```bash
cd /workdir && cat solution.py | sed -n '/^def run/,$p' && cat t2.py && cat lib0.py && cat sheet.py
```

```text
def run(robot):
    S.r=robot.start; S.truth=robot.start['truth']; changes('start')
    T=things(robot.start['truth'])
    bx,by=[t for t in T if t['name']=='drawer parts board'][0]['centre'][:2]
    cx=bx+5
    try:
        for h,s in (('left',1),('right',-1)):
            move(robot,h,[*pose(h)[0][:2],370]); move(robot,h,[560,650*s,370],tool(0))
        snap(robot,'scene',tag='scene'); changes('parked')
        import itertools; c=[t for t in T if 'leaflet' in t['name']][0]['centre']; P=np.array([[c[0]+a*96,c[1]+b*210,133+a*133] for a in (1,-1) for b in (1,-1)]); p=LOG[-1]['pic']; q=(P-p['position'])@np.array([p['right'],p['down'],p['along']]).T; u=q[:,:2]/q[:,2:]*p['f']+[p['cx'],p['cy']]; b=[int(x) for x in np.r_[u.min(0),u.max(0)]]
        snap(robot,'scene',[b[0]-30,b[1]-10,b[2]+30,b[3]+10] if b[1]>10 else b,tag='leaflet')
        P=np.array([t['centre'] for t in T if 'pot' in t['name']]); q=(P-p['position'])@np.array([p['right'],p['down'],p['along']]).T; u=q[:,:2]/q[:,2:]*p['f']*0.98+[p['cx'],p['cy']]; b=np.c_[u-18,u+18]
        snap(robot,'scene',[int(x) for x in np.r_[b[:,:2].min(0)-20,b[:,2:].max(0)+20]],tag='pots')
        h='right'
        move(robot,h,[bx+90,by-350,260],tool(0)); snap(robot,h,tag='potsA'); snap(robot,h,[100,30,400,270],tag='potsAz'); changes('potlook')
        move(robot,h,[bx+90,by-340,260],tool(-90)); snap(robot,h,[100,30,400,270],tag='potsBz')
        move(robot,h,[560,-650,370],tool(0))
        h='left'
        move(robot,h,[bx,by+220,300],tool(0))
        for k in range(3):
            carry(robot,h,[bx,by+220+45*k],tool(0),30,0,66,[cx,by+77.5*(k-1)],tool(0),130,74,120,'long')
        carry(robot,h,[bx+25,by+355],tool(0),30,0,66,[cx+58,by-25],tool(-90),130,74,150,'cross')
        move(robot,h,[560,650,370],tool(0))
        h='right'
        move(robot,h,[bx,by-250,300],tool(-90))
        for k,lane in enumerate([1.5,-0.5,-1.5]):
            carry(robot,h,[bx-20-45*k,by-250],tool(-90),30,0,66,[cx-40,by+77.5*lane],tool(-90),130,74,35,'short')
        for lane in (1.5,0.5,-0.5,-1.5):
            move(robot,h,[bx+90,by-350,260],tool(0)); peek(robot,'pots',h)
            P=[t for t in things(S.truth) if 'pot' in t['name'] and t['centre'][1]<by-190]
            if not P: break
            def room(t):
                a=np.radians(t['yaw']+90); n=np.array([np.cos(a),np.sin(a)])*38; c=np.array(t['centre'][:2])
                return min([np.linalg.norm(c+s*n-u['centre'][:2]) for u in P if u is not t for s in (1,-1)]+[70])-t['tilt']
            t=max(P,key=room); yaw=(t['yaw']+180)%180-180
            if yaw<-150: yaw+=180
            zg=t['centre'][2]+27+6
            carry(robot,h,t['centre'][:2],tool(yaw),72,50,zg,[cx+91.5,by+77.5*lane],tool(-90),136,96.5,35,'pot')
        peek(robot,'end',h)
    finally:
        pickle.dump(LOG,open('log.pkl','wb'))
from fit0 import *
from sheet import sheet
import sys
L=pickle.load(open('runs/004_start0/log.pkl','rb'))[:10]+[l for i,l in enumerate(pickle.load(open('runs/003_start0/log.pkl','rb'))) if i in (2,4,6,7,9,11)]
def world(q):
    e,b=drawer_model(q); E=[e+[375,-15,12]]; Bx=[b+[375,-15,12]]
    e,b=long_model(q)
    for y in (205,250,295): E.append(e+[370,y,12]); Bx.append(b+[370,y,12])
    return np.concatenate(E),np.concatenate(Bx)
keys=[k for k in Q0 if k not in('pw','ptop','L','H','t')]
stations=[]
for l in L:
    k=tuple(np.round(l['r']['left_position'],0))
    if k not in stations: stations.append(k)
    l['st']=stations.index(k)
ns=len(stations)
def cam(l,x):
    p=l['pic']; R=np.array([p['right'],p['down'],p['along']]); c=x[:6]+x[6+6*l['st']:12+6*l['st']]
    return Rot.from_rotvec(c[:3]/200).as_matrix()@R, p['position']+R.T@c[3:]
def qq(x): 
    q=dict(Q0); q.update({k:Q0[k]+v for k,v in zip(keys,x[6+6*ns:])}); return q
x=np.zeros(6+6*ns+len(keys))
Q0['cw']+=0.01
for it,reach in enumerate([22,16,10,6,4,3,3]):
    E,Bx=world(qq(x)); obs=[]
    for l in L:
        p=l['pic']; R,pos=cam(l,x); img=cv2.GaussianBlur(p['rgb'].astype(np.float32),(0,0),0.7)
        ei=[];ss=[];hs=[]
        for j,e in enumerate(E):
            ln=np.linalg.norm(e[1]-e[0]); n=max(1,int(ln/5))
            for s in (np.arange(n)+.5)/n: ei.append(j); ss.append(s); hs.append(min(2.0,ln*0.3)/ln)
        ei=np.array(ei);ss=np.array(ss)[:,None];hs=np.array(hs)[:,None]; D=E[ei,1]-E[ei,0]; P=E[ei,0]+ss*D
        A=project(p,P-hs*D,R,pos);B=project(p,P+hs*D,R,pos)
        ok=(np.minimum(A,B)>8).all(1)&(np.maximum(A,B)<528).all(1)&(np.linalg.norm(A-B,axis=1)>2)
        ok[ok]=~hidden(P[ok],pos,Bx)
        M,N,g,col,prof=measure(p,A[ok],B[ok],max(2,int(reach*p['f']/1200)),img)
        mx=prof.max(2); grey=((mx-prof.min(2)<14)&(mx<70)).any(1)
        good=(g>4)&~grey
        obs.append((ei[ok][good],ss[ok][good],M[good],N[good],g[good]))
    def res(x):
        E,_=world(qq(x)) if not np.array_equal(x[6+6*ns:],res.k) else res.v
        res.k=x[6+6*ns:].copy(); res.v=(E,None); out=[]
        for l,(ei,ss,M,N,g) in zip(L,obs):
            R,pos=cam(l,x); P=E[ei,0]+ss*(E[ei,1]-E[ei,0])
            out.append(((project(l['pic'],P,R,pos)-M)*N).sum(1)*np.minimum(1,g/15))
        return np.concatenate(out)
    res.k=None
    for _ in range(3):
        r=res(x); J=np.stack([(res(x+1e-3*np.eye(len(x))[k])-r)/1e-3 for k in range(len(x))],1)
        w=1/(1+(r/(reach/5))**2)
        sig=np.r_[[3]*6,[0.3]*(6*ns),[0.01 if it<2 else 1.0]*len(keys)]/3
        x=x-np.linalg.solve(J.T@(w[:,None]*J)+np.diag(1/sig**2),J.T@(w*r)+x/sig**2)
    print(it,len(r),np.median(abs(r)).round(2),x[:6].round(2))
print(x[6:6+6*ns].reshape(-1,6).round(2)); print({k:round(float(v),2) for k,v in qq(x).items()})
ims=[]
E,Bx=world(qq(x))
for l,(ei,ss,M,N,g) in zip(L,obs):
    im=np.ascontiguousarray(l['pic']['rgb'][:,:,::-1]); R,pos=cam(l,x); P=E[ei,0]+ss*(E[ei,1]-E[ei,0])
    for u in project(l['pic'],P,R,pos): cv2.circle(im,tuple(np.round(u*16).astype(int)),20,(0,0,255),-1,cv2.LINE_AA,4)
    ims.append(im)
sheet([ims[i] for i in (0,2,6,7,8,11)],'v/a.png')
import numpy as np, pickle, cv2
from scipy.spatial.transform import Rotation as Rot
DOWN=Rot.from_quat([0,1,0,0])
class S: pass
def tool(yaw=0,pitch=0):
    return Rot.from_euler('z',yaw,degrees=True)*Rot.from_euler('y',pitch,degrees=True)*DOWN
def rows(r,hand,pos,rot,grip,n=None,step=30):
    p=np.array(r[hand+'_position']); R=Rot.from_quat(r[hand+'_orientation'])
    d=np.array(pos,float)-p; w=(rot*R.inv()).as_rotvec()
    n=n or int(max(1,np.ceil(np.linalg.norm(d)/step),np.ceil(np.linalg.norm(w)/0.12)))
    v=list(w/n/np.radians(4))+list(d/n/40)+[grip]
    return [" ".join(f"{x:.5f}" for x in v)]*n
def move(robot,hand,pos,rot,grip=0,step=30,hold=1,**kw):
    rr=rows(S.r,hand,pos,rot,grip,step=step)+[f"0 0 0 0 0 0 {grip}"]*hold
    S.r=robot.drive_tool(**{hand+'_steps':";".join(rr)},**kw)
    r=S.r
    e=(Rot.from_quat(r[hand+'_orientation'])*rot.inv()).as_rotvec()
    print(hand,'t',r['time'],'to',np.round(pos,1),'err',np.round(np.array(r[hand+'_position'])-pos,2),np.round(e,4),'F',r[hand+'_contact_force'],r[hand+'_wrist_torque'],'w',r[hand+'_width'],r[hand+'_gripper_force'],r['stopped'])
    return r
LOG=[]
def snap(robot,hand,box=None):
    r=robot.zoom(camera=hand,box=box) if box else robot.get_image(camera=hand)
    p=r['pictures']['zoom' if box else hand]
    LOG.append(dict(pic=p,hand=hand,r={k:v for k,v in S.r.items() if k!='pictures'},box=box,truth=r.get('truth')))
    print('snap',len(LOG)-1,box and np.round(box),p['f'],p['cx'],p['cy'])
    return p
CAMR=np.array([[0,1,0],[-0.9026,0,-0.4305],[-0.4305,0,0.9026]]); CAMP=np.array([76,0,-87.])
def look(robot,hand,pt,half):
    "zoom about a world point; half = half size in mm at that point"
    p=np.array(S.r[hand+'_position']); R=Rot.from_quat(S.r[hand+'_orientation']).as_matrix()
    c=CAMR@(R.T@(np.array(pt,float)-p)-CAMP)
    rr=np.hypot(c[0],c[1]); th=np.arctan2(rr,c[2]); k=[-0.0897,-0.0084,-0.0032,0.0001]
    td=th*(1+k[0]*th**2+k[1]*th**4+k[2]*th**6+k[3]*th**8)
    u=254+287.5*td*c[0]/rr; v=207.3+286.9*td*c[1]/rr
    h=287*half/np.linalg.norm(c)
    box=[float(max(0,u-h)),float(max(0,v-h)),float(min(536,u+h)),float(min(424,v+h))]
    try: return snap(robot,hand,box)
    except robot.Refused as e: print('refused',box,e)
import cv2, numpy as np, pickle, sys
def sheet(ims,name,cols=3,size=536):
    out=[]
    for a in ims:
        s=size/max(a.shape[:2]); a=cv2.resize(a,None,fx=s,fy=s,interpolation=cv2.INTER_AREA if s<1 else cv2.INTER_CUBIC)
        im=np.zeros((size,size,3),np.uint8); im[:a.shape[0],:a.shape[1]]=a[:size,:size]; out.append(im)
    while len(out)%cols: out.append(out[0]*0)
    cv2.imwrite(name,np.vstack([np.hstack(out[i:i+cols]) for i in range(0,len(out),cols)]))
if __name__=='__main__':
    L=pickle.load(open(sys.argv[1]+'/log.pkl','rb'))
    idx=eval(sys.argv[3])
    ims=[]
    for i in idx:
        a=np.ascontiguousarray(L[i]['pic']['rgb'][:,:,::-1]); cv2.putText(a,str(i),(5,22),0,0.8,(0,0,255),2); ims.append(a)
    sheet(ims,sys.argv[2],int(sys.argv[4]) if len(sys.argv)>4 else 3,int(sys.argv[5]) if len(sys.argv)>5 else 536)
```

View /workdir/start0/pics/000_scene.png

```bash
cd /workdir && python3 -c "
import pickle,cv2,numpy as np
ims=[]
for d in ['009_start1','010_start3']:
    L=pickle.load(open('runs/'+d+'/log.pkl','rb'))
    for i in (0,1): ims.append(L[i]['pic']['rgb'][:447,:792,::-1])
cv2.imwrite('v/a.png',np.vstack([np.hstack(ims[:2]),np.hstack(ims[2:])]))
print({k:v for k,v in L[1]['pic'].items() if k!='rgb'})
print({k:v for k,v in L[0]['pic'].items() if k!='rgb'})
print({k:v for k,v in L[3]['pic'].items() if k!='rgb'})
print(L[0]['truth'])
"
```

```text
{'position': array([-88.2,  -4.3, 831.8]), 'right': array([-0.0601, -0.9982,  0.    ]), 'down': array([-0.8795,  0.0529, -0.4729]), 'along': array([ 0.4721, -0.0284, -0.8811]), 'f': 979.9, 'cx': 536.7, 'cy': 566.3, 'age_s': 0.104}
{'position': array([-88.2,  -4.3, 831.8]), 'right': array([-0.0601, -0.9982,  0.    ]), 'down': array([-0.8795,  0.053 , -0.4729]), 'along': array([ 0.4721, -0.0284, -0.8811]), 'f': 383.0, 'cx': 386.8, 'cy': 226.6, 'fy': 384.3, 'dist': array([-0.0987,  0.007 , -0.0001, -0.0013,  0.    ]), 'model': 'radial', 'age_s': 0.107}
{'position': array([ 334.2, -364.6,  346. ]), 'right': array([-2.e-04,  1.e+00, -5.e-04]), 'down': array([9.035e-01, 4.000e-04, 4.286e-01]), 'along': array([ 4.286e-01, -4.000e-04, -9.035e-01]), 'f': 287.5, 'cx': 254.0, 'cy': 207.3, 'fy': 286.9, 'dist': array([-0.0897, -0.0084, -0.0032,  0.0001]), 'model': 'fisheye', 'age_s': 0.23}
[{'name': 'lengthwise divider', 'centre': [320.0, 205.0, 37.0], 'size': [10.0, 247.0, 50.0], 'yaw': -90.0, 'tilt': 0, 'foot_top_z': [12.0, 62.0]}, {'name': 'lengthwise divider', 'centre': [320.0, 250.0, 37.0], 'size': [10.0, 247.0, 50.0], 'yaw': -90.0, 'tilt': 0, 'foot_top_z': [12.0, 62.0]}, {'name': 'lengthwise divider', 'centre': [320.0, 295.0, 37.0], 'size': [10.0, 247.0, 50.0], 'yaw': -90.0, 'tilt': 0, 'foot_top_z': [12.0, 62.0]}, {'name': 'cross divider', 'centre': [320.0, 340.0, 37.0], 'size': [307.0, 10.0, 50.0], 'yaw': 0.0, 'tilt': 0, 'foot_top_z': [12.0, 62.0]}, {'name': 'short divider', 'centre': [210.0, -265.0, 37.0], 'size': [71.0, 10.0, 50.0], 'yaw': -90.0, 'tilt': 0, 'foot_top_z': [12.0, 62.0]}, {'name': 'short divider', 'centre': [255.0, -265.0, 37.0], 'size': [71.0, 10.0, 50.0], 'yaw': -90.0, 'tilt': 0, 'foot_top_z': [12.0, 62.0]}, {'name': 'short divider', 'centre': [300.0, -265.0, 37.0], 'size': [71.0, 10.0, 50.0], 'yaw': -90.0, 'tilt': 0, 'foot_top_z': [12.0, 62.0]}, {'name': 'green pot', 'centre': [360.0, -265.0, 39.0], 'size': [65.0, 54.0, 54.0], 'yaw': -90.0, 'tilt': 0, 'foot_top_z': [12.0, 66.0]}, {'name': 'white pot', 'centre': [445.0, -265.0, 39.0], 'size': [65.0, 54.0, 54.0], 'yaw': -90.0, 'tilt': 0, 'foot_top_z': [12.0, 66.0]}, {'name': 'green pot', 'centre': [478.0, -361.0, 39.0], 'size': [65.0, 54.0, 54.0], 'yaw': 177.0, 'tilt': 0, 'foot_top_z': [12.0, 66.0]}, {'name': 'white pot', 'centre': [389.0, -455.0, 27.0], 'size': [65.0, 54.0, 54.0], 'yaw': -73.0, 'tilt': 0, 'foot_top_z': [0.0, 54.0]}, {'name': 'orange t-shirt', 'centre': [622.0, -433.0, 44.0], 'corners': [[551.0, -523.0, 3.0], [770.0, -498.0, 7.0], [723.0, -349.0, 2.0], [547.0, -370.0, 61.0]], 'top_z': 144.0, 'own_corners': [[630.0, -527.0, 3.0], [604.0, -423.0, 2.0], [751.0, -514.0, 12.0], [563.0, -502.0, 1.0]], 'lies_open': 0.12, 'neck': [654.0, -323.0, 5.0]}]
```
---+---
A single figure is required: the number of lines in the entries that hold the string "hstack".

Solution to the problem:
2